Liberal convention to focus on improving lot of indigenous peoples

Almost 20 per cent of some 80 resolutions involve aboriginal issues

OTTAWA – Rank and file Liberals are urging the federal government to ensure that every third governor general appointed in Canada is an indigenous person and that aboriginal languages are granted official language status.

Those two measures are among a raft of policy resolutions to be debated at the ruling party’s first policy convention since winning power last October.

Almost 20 per cent of some 80 resolutions involve aboriginal issues, reflecting an apparent effort by grassroots Liberals to put meat on the bones of Prime Minister Justin Trudeau’s vow to create a new relationship with indigenous peoples.

Among them, are resolutions to:

  • Rotate the appointment of the governor general between anglophones, francophones and aboriginals.
  • Grant official language status to aboriginal languages and provide necessary funding for language preservation.
  • Pay for First Nations and Inuit peoples’ dental, optical, prescription drug and other health-care costs not covered under universal medicare.
  • Require all Liberal MPs, candidates and nomination contestants to receive training regarding indigenous policy, history and culture before receiving a green light to run by the party.

Resolutions approved at conventions are not binding on the party or the leader. But in the past they have presaged some major official policy shifts for the Liberals, including legalization of same sex marriage and marijuana.

There are no similarly bold resolutions on offer at the convention to be held later this month in Winnipeg, no doubt a reflection of the fact that the ruling party has only just begun to deliver on more than 150 ambitious promises made during last fall’s campaign.

The biggest item on the agenda involves not policy but the internal operations of the Liberal party: a proposal to overhaul its constitution to, among other things, do away with the concept of membership, giving anyone willing to register as a Liberal the opportunity to vote in leadership and nomination contests, attend conventions and take part in policy development.

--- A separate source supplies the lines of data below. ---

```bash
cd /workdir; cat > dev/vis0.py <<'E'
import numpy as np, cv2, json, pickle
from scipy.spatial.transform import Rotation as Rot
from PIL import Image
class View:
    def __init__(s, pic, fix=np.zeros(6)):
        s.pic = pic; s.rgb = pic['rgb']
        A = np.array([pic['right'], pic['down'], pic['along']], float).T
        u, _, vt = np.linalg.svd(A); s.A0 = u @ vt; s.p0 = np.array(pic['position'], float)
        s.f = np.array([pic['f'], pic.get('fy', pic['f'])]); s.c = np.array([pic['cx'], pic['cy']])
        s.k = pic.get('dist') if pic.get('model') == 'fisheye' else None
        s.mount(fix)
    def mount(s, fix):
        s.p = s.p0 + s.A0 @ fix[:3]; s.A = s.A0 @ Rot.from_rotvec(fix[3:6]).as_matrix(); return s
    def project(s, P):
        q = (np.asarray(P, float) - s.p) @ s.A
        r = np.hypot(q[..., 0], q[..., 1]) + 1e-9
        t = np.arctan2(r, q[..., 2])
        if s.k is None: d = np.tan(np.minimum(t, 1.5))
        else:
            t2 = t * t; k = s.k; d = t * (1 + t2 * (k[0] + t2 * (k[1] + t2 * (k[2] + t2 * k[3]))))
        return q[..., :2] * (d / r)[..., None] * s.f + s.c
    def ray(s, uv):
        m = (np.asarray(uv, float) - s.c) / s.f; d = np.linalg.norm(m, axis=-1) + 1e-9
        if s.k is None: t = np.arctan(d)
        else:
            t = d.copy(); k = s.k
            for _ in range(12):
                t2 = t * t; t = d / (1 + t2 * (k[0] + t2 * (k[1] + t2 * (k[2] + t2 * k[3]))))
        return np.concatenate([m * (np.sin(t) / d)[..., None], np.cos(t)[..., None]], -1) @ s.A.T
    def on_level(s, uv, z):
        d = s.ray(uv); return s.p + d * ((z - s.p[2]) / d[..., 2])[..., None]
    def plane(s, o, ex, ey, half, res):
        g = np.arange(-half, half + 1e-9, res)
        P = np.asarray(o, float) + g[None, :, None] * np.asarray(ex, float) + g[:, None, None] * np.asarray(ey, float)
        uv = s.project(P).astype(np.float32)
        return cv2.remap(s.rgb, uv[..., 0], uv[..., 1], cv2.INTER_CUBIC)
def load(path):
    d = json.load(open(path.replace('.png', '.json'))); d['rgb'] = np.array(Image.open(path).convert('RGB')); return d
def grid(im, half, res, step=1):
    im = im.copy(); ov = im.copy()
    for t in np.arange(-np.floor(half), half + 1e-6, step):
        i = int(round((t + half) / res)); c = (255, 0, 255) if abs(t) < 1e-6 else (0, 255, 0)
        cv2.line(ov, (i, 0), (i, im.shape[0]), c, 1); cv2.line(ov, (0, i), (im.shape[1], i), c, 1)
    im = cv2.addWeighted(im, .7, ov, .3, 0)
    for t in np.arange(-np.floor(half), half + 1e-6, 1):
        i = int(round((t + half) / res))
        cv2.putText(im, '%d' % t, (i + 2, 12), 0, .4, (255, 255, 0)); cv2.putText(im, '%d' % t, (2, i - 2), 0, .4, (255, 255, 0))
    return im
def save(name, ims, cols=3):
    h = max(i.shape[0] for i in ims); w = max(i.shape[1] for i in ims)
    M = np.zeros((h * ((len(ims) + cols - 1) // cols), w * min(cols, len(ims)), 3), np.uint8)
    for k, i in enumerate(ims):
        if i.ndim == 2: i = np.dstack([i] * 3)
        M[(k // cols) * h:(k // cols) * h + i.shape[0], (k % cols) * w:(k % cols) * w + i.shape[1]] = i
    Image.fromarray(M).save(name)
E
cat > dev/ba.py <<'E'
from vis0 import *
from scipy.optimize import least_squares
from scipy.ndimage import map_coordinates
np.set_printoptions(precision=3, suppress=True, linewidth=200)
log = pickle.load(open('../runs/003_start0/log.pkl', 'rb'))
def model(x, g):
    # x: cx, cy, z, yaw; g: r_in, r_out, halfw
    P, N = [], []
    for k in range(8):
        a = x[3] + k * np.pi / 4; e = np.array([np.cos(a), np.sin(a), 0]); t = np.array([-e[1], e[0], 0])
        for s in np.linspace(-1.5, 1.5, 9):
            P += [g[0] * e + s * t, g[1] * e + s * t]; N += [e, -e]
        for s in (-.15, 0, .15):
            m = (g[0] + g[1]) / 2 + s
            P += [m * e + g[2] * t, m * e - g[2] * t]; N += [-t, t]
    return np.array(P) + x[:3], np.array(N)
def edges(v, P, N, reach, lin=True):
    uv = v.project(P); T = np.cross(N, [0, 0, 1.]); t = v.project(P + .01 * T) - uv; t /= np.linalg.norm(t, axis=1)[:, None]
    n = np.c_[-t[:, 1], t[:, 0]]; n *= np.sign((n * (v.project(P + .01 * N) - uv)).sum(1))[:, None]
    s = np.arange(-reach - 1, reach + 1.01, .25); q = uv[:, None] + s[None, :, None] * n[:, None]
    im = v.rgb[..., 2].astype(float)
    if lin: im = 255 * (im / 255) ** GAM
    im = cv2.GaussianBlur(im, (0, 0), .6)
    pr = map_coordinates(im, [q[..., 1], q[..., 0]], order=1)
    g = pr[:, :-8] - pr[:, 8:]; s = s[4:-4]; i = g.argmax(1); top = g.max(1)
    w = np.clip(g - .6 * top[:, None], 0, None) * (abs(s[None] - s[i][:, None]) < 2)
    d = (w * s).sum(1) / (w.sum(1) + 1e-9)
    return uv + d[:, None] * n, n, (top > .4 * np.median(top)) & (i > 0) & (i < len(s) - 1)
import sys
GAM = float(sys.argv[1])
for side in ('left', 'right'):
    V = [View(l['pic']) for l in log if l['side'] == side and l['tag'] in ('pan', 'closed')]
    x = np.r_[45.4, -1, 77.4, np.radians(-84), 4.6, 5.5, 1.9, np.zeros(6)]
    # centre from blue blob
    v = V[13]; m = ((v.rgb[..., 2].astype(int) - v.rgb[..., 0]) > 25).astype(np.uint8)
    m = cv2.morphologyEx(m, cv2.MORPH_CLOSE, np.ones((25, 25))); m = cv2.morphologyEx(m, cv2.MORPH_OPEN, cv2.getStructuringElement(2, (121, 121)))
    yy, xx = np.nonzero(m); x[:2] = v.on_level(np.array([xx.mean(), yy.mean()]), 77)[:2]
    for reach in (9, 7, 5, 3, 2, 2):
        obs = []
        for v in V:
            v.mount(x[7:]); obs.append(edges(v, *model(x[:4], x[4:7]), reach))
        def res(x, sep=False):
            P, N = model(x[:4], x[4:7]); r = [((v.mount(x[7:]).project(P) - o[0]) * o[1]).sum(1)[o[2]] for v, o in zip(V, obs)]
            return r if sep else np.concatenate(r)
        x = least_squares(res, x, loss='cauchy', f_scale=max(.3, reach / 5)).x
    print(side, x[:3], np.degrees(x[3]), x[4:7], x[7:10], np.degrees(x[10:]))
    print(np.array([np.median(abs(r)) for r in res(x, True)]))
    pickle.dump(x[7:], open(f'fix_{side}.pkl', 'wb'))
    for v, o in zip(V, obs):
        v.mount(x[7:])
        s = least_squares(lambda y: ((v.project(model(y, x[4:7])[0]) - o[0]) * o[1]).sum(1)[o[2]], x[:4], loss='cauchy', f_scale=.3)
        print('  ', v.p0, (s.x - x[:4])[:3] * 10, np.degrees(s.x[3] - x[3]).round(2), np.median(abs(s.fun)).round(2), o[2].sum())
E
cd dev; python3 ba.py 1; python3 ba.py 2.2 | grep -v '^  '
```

Still, there are some resolutions that would push the government to go further than the campaign platform, calling for such things as:

  • A guaranteed minimum income.
  • Expansion of universal health care to include pharmacare, home care and palliative care.
  • Turning the federal portion of student loans into grants for low-income families in 2017 and for middle-income families in 2018.
  • Lower the voting age to 16.
  • Repeal the previous Conservative government’s anti-terrorism legislation, whereas the platform promised only to repeal or amend some provisions.

There’s also no shortage of lofty proposals, such as the Liberal women’s commission’s resolution calling for the creation of a department of peace and non-violence, with a mandate to create a civilian service of professionally trained people working to prevent war and resolve conflict in Canada and around the globe.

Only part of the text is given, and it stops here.